A história da Carol é um exemplo da desorganização de muitos programas de transplante no Brasil, um país com "muita lei e pouca saúde". Fica evidente que a principal pedra no caminho dos transplantes é a desinformação, a falta de estrutura, a burocratização exagerada das coisas e a ausência, inclusive na classe médica, de um pouco de boa vontade para o coletivo.
O seguinte relato foi escrito, na primeira pessoa, pelo pai do Eduardo, tio da Carol (fnassis@uol.com.br).
Em 05 de fevereiro de 1997, após um acidente de automóvel junto com meu irmão, a Carol deu entrada em um hospital especializado em atendimentos de emergência, com sinais visíveis de descerebrização. Pouco tempo depois, um neurologista fez o diagnóstico de morte encefálica com base em testes clínicos e em uma tomografia computadorizada, realizada em uma clínica localizada a uma quadra do hospital.
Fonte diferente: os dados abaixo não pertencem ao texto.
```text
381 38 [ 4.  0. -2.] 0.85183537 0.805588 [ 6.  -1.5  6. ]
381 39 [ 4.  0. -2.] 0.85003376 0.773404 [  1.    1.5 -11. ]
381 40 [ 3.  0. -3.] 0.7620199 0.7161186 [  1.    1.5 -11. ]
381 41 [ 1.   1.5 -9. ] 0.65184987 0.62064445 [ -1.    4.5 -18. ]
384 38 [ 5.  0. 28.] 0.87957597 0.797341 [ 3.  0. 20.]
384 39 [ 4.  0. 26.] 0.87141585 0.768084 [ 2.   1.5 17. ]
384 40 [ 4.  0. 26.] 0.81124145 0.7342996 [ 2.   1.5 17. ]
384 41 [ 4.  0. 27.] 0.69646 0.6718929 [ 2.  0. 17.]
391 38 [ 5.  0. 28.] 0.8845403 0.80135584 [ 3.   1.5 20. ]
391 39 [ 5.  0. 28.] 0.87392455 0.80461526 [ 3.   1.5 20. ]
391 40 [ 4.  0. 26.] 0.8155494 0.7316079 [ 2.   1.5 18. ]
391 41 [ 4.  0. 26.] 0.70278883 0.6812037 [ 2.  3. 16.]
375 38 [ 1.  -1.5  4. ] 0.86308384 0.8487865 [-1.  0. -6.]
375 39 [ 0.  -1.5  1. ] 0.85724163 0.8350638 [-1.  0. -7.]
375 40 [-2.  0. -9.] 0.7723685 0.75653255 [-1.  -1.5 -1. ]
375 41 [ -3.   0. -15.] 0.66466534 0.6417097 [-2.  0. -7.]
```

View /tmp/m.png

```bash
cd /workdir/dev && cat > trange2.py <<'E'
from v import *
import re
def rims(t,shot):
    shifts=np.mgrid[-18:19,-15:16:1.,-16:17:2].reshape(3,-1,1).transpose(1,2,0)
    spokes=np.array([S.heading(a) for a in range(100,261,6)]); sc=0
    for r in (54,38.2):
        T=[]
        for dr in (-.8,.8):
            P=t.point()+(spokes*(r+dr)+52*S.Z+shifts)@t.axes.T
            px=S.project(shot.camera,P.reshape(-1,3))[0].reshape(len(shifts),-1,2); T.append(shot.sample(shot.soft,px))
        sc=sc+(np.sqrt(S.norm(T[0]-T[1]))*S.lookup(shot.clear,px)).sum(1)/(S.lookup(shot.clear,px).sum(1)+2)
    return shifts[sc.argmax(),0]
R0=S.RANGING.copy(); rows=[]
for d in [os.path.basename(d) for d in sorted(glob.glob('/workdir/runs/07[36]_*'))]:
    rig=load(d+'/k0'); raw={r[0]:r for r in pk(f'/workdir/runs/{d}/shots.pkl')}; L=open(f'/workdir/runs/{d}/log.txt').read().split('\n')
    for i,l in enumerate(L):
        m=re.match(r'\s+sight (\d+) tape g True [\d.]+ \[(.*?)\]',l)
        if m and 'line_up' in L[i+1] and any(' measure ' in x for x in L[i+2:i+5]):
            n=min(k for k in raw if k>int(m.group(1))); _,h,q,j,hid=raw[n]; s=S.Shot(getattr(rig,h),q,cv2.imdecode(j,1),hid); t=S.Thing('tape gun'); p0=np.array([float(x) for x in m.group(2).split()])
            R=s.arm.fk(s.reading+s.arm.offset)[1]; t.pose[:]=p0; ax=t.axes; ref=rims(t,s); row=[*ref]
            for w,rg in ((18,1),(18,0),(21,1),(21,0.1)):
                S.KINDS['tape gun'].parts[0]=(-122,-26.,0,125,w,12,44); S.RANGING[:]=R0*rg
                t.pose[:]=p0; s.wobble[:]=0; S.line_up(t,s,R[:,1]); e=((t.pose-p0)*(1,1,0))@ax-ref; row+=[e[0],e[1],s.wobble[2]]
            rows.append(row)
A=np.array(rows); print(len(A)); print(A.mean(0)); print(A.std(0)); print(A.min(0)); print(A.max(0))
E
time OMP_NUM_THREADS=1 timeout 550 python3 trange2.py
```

O hospital que leva o pomposo nome de Hospital Memorial de Natal, não possuía sequer um Eletroencefalógrafo.
Os pais da Carol não vacilaram em autorizar a doação dos órgãos possíveis, comunicando a sua decisão aos médicos assistentes e à administração do hospital. Eles agiram assim por duas razões: primeiro, já haviam experimentado o drama da espera por um doador para o nosso sobrinho que teve as duas córneas transplantadas no Instituto de Olhos da Paraíba, há mais de 15 anos, para resolver um problema de cegueira, provocado por uma doença chamada ceratocone. Segundo, o Eduardo já estava há mais de três anos com um problema sério de saúde e a indicação de transplante cardíaco seria apenas uma questão de tempo.
Quando cheguei a Natal, três dias após o acidente, sabendo da decisão dos pais da Carol, verifiquei no hospital que nada havia sido feito para viabilizar a doação dos órgãos. Indagados, médicos e enfermeiros apenas diziam: "aqui ninguém não faz isso não". Telefonei para o médico do Eduardo, em Porto Alegre, RS, o qual orientou-me para procurar o médico da Secretaria de Saúde responsável pela captação de órgãos no Estado e até mesmo telefonar para a Central de Transplante de São Paulo a qual, possivelmente, teria condições de captação em Natal.
Conseguiu-se o nome e o telefone do tal médico da Secretaria de Saúde na própria administração do hospital. Enquanto um amigo ligava para ele (no caso ela: Dra. Sanali) liguei para a Central de Transplante de São Paulo (011 306-41649). Uma atendente muito educada, mostrando grande interesse pelo caso, solicitou as informações básicas da possível doadora: nome, idade, causa do acidente cerebral, grupo sangüíneo, peso aproximado, etc.. Outras informações, deveriam ser fornecidas por um médico com acesso ao prontuário da paciente. Forneci-lhe então o número do hospital. Para minha surpresa ela falou-me que não estava autorizada a fazer uma ligação interurbana. O hospital de Natal era que tinha que ligar. Fui então à administração deste que retrucou: "nós também não fazemos ligações interurbanas, a não ser que o plano de saúde do seu irmão autorize"
A batalha seguinte foi conseguir convencer a médica plantonista da UTI, onde estava a Carol, a falar com São Paulo através de um celular de uso pessoal. Ela recusava-se terminantemente a entrar em contato com a Central de Transplante porque jamais tinha tido experiência semelhante (sic). Somente foi convencida quando lhe foi dito com "muita calma": olha, pega este telefone, digite este número, diga seu nome, quem é, porque está telefonando que certamente a conversa deslanchará. Dito e feito. Mas já era tarde. A pressão arterial da Carol zerara (ou tornara-se inaudível?) há mais de 12 horas.
Foi assim que uma menina de 16 anos, bela e, mais importante, saudável, perdeu a chance de, tornando-se doadora, reciclar seu corpo permitindo que possivelmente outras seis pessoas, de imediato, continuassem vivendo sem a ajuda de máquinas. De algum modo, entretanto, conforta-me o fato de saber que pessoas por aí vêem o mundo através das córneas dos belos e inesquecíveis olhos da Carol.